NB: Fra qualche giorno a Pietro narrerò del mio immergermi, per la seconda volta , nel suo sbalorditivo libro del 2015 : Lenuccia di vico Neve a Materdei, Protagonista delle Quattro Giornate che salvarono Napoli e gli ebrei (Tullio Pironti Editori).


La puntualità del cronista – che nel pieno della giovinezza anche professionale ha attraversato varie zone di guerra – in queste pagine è risorsa per il romanzo appassionante nato da un lavoro certosino con ricerca documentata . L’acuto conoscitore di Napoli – che sa penetrare nei colori antropogici della città e nell’animo di chi ci vive con vera passione – esprime la drammaticità dei fatti con qualche tocco di raffinata ironia che può emerge solo dall’uso schietto del dialetto napoletano, e da chi lo possiede come struttura culturale della propria storia.
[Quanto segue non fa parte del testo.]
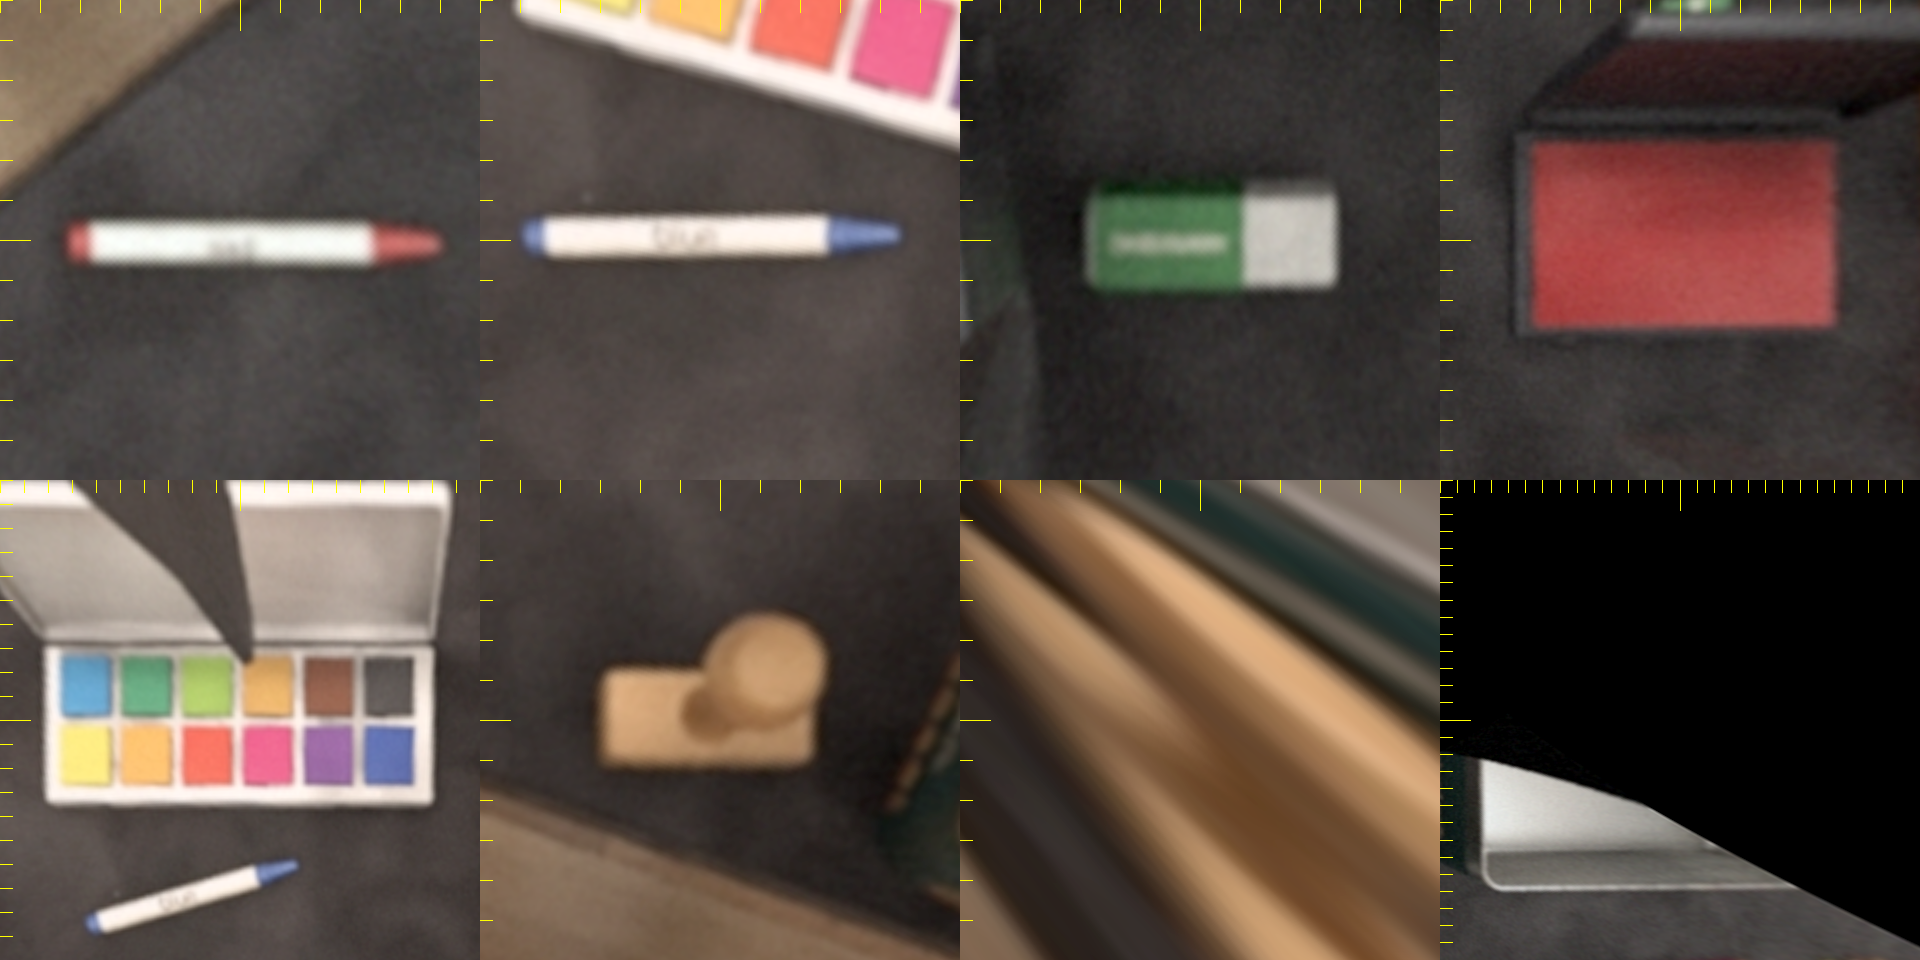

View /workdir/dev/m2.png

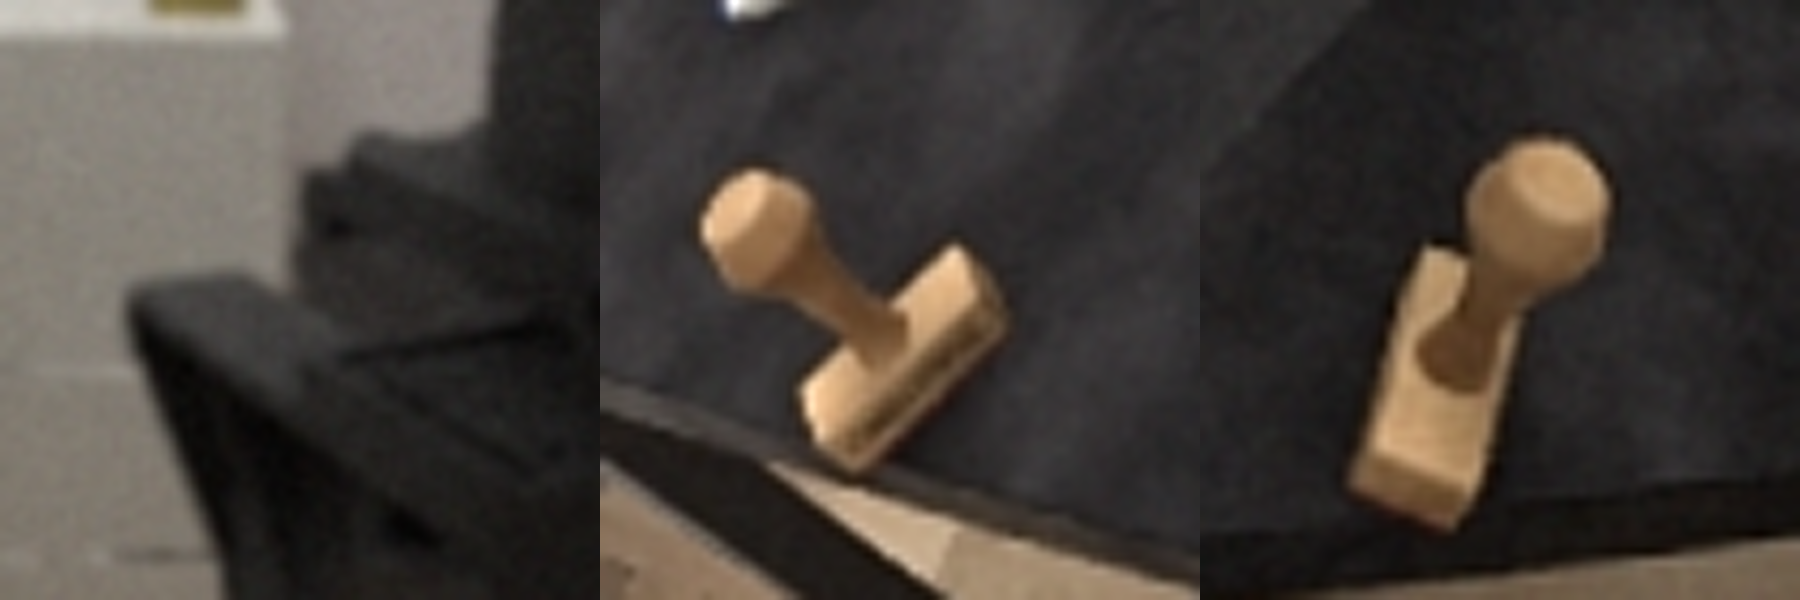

La durezza del racconto di Pietro aggangia e non permette l’abbandono della lettura perchè inaspettatamente il linguaggio diventa lieve e spinge a stare nella storia, anche se cruda. Così prende sempre più luce – come in una preziosa pellicola di un film storico – la trama delle ribellioni di quartiere , di barricate improvvisate, di strategie vincenti nella nostra Napoli delle Quattro Giornate del settembre ‘43 . Soprattuto emerge la potenza dei gesti piccoli e grandi, individuali e collettivi, consapevolmente coraggiosi e inconsapevolmente coraggiosi, delle azioni razionali e di quelle incuranti del pericolo, di operazioni lucide e di quelle con sentimento. Uomini, donne e anche ragazzini si ritrovano concretamente alleati per raggiungere lo scopo vissuto come collettivo : cacciare I tedeschi!“ Bastarono quattro giornate di furia e quattro righe di un dispaccio – emerse dagli archivi della Cia – a impedire che cominciasse da Napoli la deportazione degli ebrei verso le camera a gas. L’operazione infame venne impedita perché “il clima della città era ostile”, ovvero il popolo combatteva “vico vico” ……Napoli, prescelta come remissiva tappa d’avvio alla “soluzione finale” del problema ebraico, fu l’unica grande città d’ Europa a salvare donne e uomini, vecchi e bambini nati sotto la stella di Davide….Questo romanzo dà conto di quanto avvenne alla fine di settembre del 1943, restituendo le esatte dimensioni di un’epopea. Lo fa attraverso la storia di Lenuccia, l’unica napoletana decorata al valor militare, raccontando le sue battaglie nello scenario corale della rivolta, la sua attività nei servizi segreti inglesi, la sua amarezza nel trovarsi come avversari politici quelli che erano stati suoi compagni di barricata, la ribellione alla perdita collettiva della memoria. La vicenda umana di Lenuccia diventa così parabola della decadenza della città e di una straordinaria occasione perduta(P.G.).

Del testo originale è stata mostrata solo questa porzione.